The Technology for Autonomous Weapons Exists. What Now?

TLC (Teaching and Learning College)

The Technology for Autonomous Weapons Exists. What Now?

December 24, 2024 at 04:30PM

In 2017, the Future of Life Institute, a nonprofit committed to “reducing extreme risks from transformative technologies,” produced a seven-minute video titled “Slaughterbots.” In the video, an autonomous drone—loaded with three grams of explosive material and small enough to fit in the palm of your hand—takes flight. Using facial-recognition software, the drone targets a mannequin and then dives toward it, colliding with a sound like a gunshot and leaving a small hole in its forehead. Though the video itself is a work of fiction, the technology, Sarah Scoles writes, “was already in the works . . . and there was no international treaty to deal with it.” Scoles traces the evolution of autonomous weapons and details the concerns—commercial, ethical, existential—already shaping a thriving industry.

The first potential use of a fully autonomous modern weapon was in Libya in 2020, when a drone may have self-directed to attack militia fighters, according to a United Nations report (though it is difficult to prove a human wasn’t in the loop somewhere). Since then, semi-autonomous weapons — with varying degrees of human involvement — have continued to appear on the battlefield: In Ukraine, autonomous drones are able to target people, although for the moment a human directs them to do so. In the ongoing conflict in Gaza, the Israel Defense Forces have reportedly used an AI-enabled data system called Lavender that chooses human targets based on behavioral patterns with “little human oversight,” according to an investigation by +972 Magazine and Local Call.
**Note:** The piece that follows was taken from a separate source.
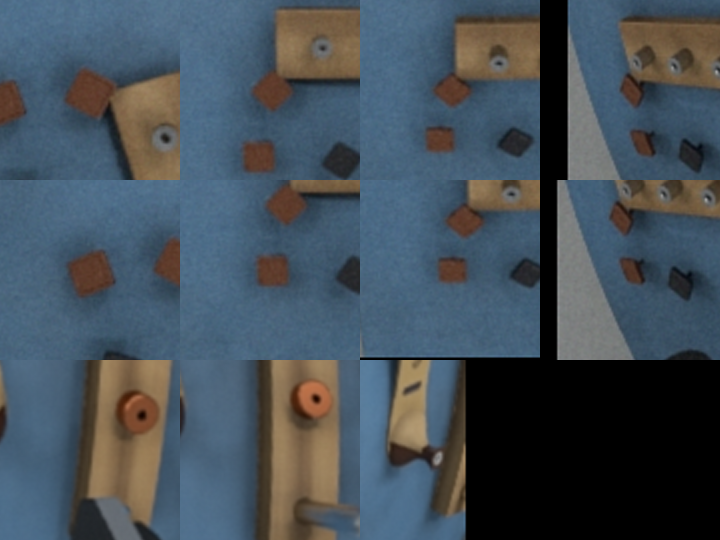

Much of the latest technological development is fueled by governments and companies eager to get ahead of the weapons race. That appears to be the case with a recent U.S. initiative called Replicator that aims to deploy thousands of small, inexpensive uncrewed vehicles: ships, aircraft, and anti-drone devices — potentially like those Fortem makes — by August 2025. “The technology is ready,” said Eric Pahon, spokesperson for the deputy secretary of defense, in an emailed comment.